He ignored her. “They live in the way that they wish. No interference from the government.”

“How do you manage that?” she asked, but before she even finished the last word, her face lit with understanding. “Magic.”

He shrugged. “How else do you deal with the government?”

She tilted her head. “Go on.”

“My Inuit have no trouble hunting. Their crafts are the most coveted in tourist centers everywhere.”

“You bribe them.”

“An ancient method,” he agreed. “But it works.”

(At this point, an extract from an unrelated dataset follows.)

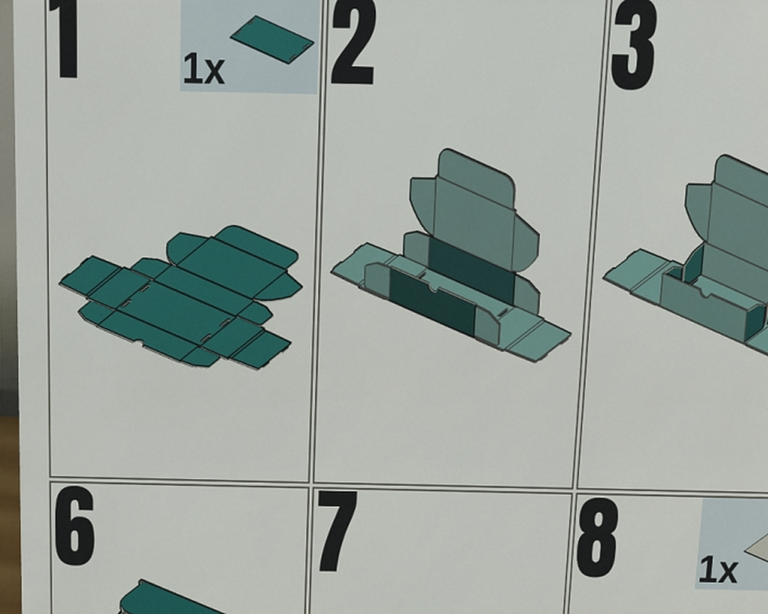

“And in return they give you…” He watched comprehension dawn in her eyes, quickly followed by condemnation. “Oh, you suck!”

“I’m sorry?”

“They give you a sacrifice, but this time it isn’t boinking the Indian maiden. This time it’s blood.”

“A fair exchange.”

Fury suffused her face. She pushed back from the table and stood over him, fists clenched. “I should know better.” Her jaw was tight; he could practically hear her back teeth grinding together. “You say you’re different, but you aren’t. You’re just like every other werewolf in the world; you have no respect for human life.”

“I have more respect than you do.”

“She wasn’t human.”

And they were back to that again. Julian had hoped Alex would begin to understand once she was here, once she could see. But it had only been a day and—

“Wait a second.” He grabbed one arm, and she took a swing at him with the other. He caught her wrist before it smashed into his face, then he shook her just once. “What’s human life got to do with anything?”

Her eyes widened, and the angry color drained from her cheeks. “They’re your family, yet you chase them through the woods beneath the full moon, and you tear them into pieces.”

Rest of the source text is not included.